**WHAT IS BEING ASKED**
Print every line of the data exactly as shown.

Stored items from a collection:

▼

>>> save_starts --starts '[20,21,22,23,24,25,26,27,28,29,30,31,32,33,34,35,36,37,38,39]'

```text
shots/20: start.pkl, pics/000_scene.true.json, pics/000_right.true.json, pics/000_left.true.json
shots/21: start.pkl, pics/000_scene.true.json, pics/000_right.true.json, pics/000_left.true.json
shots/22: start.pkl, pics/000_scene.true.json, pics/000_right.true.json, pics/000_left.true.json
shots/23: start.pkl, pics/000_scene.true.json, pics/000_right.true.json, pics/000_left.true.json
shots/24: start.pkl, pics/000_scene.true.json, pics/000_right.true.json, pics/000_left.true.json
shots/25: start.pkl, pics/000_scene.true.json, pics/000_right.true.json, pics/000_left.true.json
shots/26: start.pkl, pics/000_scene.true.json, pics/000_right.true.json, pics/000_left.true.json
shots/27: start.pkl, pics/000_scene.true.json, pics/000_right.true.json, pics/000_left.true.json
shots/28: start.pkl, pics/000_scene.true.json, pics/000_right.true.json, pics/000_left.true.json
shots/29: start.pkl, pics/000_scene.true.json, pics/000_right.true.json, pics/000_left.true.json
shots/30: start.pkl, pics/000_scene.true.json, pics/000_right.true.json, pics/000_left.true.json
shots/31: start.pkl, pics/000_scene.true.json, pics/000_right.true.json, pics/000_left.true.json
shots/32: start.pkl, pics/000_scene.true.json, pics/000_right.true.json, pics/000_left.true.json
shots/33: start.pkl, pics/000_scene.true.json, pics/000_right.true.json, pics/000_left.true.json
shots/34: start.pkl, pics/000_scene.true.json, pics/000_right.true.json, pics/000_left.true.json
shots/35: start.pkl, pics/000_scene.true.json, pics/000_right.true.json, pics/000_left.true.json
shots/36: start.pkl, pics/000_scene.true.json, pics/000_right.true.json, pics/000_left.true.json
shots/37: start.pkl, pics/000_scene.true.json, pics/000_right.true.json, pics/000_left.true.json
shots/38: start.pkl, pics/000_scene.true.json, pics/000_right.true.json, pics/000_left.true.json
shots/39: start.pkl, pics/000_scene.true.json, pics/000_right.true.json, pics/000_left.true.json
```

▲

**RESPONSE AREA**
>>> save_starts --starts '[20,21,22,23,24,25,26,27,28,29,30,31,32,33,34,35,36,37,38,39]'

```text
shots/20: start.pkl, pics/000_scene.true.json, pics/000_right.true.json, pics/000_left.true.json
shots/21: start.pkl, pics/000_scene.true.json, pics/000_right.true.json, pics/000_left.true.json
shots/22: start.pkl, pics/000_scene.true.json, pics/000_right.true.json, pics/000_left.true.json
shots/23: start.pkl, pics/000_scene.true.json, pics/000_right.true.json, pics/000_left.true.json
shots/24: start.pkl, pics/000_scene.true.json, pics/000_right.true.json, pics/000_left.true.json
shots/25: start.pkl, pics/000_scene.true.json, pics/000_right.true.json, pics/000_left.true.json
shots/26: start.pkl, pics/000_scene.true.json, pics/000_right.true.json, pics/000_left.true.json
shots/27: start.pkl, pics/000_scene.true.json, pics/000_right.true.json, pics/000_left.true.json
shots/28: start.pkl, pics/000_scene.true.json, pics/000_right.true.json, pics/000_left.true.json
shots/29: start.pkl, pics/000_scene.true.json, pics/000_right.true.json, pics/000_left.true.json
shots/30: start.pkl, pics/000_scene.true.json, pics/000_right.true.json, pics/000_left.true.json
shots/31: start.pkl, pics/000_scene.true.json, pics/000_right.true.json, pics/000_left.true.json
shots/32: start.pkl, pics/000_scene.true.json, pics/000_right.true.json, pics/000_left.true.json
shots/33: start.pkl, pics/000_scene.true.json, pics/000_right.true.json, pics/000_left.true.json
shots/34: start.pkl, pics/000_scene.true.json, pics/000_right.true.json, pics/000_left.true.json
shots/35: start.pkl, pics/000_scene.true.json, pics/000_right.true.json, pics/000_left.true.json
shots/36: start.pkl, pics/000_scene.true.json, pics/000_right.true.json, pics/000_left.true.json
shots/37: start.pkl, pics/000_scene.true.json, pics/000_right.true.json, pics/000_left.true.json
shots/38: start.pkl, pics/000_scene.true.json, pics/000_right.true.json, pics/000_left.true.json
shots/39: start.pkl, pics/000_scene.true.json, pics/000_right.true.json, pics/000_left.true.json
```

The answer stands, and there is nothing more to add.